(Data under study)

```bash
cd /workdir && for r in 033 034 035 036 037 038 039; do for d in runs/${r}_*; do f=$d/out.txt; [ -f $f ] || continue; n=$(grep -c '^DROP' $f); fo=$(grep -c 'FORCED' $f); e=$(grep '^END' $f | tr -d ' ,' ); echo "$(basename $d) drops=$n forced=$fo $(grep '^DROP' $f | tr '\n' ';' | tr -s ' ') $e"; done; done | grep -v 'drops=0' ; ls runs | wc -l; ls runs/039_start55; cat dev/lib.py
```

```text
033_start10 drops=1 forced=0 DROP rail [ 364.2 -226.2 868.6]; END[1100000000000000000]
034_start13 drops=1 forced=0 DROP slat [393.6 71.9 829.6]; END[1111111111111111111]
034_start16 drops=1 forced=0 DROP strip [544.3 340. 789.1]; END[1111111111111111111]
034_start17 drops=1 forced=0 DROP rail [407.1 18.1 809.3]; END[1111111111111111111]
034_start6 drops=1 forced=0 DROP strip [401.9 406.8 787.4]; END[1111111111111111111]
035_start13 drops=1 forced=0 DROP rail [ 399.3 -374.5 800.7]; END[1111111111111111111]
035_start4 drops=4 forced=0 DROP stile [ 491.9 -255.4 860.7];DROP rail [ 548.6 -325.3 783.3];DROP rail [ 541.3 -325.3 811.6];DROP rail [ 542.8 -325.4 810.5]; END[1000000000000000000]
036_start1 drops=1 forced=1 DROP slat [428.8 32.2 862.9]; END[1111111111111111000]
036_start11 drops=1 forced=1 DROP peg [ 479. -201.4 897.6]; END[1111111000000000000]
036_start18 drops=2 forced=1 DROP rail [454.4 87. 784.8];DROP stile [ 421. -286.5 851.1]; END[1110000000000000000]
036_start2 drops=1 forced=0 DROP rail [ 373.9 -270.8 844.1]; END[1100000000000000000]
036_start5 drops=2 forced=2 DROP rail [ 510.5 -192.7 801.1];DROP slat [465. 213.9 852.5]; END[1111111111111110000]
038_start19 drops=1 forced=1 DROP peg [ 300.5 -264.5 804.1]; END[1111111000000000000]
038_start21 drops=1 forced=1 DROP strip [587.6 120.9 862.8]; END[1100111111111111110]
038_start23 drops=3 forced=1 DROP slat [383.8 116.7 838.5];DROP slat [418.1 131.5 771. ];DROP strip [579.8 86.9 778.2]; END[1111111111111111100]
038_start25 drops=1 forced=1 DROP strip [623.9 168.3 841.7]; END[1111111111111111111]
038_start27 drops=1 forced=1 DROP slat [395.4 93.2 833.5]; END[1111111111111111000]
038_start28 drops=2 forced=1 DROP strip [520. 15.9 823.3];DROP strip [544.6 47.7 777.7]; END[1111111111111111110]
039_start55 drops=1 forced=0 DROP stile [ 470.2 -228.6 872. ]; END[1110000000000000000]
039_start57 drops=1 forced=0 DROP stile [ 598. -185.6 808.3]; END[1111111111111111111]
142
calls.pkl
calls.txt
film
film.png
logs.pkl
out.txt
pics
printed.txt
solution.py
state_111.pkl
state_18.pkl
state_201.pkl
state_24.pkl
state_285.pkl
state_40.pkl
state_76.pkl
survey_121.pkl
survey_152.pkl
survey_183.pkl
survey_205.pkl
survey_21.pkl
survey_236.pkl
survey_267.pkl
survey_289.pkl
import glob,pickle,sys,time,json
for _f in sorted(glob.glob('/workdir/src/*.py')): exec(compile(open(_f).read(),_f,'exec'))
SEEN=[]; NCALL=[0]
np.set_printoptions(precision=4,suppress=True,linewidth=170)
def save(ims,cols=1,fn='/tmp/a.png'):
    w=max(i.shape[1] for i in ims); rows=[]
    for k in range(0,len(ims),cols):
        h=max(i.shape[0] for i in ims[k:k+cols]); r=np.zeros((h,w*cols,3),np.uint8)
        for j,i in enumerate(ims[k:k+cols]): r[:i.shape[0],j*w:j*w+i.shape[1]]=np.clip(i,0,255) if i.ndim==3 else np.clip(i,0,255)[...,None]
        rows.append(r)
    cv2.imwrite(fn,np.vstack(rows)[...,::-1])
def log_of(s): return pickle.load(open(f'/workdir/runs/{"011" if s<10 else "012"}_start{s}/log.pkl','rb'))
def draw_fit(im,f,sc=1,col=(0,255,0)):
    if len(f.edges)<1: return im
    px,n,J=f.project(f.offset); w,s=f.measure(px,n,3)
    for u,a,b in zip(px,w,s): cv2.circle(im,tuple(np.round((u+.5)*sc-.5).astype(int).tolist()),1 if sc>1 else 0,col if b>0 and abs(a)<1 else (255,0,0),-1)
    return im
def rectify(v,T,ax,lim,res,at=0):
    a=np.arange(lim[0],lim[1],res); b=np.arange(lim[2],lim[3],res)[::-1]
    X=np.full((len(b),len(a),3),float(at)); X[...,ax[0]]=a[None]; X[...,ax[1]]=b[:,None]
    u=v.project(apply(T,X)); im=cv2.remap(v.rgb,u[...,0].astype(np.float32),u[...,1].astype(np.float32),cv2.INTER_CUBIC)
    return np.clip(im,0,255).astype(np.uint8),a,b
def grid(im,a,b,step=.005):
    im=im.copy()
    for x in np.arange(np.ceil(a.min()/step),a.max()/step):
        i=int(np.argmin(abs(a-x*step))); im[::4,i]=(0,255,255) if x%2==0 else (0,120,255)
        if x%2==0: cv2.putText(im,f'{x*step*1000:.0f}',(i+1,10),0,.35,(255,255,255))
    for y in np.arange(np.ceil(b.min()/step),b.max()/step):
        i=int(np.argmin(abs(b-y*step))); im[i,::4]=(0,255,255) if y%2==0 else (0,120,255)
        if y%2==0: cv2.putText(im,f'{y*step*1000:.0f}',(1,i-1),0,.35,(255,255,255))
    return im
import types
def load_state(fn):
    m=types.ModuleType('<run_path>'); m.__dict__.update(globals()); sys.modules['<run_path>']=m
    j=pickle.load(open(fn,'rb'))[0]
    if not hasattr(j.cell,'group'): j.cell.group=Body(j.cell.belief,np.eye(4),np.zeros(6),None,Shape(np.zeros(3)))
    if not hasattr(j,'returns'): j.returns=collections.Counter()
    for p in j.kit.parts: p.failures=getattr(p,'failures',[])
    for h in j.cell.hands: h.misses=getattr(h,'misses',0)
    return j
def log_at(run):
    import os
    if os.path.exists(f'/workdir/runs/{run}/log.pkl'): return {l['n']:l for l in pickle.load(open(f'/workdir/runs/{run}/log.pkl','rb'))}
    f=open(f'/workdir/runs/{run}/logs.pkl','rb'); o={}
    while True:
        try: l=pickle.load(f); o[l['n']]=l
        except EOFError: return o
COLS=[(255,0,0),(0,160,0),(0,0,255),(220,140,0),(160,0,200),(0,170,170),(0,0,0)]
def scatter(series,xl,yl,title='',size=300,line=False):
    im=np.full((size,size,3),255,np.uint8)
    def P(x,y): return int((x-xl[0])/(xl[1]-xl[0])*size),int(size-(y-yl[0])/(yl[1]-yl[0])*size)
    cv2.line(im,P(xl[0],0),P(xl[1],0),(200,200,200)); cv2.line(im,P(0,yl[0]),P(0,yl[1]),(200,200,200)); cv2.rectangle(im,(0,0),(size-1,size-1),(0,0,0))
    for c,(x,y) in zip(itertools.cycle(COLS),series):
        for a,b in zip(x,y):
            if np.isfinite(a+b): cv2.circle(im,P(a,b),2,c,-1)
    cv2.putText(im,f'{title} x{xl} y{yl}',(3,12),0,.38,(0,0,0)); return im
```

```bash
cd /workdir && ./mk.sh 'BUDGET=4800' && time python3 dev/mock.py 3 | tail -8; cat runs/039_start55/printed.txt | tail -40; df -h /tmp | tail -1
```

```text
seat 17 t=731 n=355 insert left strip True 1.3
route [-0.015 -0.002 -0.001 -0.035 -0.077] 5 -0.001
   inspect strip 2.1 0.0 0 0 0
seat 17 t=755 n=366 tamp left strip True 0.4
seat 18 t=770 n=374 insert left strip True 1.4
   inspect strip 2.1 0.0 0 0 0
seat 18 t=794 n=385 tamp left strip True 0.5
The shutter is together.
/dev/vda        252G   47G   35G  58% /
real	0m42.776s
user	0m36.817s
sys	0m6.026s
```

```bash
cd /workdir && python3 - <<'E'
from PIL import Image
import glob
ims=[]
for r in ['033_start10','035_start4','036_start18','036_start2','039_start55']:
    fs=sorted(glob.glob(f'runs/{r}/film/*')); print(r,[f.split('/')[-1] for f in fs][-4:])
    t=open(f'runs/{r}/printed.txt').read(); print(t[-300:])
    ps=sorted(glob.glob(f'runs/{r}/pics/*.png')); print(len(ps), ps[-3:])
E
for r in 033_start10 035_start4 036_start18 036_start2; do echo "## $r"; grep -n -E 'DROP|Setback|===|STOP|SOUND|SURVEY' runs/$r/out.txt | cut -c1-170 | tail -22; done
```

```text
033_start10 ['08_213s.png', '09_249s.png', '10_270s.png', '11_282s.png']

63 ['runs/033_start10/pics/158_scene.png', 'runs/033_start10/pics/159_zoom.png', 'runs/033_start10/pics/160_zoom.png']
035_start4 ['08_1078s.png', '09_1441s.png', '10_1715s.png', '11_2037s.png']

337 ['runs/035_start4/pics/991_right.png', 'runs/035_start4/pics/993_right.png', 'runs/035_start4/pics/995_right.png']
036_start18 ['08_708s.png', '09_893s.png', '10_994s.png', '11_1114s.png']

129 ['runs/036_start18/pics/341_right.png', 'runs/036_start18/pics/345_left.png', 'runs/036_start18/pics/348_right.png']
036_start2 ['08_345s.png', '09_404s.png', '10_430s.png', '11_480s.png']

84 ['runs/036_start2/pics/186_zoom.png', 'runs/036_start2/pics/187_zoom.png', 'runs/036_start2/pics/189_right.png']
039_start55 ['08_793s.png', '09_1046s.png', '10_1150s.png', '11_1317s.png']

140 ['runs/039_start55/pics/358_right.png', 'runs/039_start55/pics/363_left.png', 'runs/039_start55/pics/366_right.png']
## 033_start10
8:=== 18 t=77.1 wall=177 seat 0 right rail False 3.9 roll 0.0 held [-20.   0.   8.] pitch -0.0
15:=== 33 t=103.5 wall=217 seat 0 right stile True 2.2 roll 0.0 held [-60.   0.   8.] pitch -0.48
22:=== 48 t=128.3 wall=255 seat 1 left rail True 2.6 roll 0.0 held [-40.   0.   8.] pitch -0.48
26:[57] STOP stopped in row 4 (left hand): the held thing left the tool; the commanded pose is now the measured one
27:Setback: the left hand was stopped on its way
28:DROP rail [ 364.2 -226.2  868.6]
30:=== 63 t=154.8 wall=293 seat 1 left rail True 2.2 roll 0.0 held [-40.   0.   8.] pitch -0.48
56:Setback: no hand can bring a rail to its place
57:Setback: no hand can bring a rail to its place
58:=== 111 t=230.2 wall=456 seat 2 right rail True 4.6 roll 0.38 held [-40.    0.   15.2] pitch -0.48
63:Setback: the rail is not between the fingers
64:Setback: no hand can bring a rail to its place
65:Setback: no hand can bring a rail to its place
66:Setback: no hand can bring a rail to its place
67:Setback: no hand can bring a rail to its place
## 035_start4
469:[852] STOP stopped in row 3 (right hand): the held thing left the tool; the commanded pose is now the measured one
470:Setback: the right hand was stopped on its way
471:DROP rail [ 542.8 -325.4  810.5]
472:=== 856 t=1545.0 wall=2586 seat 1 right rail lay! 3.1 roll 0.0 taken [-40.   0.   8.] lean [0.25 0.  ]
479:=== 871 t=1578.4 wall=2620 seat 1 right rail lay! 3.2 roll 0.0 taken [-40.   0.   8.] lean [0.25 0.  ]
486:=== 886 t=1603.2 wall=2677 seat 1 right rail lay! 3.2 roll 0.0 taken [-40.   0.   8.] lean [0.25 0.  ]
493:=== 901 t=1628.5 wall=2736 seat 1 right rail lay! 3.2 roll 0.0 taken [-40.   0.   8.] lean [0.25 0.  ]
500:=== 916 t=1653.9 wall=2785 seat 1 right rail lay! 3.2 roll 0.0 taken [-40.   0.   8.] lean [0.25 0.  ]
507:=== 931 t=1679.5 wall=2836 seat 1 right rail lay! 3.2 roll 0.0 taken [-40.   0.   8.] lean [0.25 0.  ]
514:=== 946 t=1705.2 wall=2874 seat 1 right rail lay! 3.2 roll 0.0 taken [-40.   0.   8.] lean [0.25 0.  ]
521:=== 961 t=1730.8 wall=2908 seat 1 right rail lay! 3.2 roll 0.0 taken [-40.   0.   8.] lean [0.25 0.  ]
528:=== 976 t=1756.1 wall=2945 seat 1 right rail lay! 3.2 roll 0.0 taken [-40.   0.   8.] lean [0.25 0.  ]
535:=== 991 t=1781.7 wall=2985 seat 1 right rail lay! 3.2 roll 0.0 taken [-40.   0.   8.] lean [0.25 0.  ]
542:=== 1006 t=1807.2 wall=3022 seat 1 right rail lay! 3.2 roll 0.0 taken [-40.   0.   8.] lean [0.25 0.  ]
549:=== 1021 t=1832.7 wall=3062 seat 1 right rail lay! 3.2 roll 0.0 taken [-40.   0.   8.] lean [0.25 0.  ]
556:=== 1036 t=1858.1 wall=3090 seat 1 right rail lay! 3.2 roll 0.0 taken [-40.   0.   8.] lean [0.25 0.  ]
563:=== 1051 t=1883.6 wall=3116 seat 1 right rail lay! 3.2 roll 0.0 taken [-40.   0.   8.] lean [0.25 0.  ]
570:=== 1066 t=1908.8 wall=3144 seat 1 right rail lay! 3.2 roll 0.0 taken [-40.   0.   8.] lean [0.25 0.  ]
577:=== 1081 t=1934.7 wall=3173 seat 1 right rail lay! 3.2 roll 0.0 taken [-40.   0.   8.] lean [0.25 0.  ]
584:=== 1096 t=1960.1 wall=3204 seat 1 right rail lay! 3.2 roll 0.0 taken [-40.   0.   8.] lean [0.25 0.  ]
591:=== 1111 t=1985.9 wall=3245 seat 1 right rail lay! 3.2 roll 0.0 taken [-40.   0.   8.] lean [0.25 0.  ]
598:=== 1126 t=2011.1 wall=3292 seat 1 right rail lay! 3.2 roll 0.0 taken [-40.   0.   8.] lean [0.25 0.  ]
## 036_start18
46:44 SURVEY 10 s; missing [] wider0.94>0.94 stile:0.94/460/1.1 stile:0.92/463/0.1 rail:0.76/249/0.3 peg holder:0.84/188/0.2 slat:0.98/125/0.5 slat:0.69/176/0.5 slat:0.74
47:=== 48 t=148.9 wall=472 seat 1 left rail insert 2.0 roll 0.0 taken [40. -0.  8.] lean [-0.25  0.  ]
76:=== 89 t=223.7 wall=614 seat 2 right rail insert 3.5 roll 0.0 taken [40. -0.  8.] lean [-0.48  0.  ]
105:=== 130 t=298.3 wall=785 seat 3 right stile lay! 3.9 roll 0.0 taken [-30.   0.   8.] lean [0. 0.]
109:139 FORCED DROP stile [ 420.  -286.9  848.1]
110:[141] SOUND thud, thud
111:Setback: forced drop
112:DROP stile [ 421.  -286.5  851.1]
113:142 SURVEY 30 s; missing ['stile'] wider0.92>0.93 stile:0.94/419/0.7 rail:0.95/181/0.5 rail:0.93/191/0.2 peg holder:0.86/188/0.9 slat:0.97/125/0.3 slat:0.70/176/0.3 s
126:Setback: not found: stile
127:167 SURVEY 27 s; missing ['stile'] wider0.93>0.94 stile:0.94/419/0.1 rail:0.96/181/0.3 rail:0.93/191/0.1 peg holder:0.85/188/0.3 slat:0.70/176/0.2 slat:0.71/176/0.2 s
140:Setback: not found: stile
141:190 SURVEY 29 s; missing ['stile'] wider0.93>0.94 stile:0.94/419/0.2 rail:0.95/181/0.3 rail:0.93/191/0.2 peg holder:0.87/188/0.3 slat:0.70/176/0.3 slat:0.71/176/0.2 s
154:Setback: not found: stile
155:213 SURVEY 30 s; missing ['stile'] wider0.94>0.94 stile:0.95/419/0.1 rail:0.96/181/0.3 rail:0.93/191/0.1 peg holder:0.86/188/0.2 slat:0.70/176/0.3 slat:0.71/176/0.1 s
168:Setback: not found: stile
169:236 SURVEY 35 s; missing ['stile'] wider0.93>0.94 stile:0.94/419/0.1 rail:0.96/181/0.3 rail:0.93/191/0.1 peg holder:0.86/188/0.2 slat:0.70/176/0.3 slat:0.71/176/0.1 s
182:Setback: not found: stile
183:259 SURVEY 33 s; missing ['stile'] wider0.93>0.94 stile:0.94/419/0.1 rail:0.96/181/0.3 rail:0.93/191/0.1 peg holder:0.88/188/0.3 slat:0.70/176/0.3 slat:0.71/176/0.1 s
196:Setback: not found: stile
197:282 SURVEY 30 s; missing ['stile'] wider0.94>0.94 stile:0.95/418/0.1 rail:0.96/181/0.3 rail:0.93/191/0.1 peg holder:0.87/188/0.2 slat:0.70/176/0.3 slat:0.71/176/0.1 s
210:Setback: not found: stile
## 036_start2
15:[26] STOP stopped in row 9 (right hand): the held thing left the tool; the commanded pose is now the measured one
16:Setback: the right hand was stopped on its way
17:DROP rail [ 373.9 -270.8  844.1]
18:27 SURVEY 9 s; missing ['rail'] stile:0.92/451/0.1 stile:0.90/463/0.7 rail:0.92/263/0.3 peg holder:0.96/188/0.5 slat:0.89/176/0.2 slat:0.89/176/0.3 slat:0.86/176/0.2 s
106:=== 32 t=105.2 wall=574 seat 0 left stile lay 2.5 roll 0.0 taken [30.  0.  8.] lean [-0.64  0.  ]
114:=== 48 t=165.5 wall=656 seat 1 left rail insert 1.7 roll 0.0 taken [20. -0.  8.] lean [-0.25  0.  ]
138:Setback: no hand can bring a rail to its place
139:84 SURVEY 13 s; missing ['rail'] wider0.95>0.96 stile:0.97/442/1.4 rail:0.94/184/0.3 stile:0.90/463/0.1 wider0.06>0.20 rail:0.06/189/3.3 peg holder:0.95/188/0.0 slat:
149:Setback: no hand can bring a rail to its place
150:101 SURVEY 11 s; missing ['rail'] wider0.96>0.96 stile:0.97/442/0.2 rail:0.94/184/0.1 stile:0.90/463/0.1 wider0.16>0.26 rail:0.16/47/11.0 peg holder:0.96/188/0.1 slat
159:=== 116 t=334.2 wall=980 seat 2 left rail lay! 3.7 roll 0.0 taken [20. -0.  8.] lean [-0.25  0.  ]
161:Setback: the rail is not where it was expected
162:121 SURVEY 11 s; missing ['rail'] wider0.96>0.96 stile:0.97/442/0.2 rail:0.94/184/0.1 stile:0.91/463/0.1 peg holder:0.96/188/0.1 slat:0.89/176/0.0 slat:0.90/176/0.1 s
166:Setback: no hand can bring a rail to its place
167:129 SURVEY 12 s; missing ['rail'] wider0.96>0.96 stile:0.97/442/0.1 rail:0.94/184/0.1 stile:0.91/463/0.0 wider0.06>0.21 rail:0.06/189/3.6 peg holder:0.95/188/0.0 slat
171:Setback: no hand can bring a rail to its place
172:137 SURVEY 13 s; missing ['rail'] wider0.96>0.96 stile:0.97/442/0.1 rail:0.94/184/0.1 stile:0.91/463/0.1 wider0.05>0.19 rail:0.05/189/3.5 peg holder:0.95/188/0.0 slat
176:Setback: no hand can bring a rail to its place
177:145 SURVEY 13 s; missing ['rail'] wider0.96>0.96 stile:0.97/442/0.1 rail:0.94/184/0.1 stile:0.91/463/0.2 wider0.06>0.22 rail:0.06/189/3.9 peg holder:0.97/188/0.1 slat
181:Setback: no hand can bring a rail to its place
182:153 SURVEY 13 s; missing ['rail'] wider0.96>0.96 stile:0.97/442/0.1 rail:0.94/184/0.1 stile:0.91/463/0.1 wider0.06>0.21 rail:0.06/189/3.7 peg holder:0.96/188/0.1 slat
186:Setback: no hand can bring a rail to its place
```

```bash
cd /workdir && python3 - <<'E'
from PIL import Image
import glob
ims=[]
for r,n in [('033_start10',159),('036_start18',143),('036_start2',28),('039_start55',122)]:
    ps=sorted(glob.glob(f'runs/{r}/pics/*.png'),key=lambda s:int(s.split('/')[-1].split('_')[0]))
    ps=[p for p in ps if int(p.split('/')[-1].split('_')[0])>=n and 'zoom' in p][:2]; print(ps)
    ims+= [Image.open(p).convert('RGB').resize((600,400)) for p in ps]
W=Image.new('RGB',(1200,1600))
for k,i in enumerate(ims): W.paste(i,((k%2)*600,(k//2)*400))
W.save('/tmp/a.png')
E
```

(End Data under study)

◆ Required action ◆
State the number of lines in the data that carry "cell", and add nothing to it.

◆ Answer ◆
2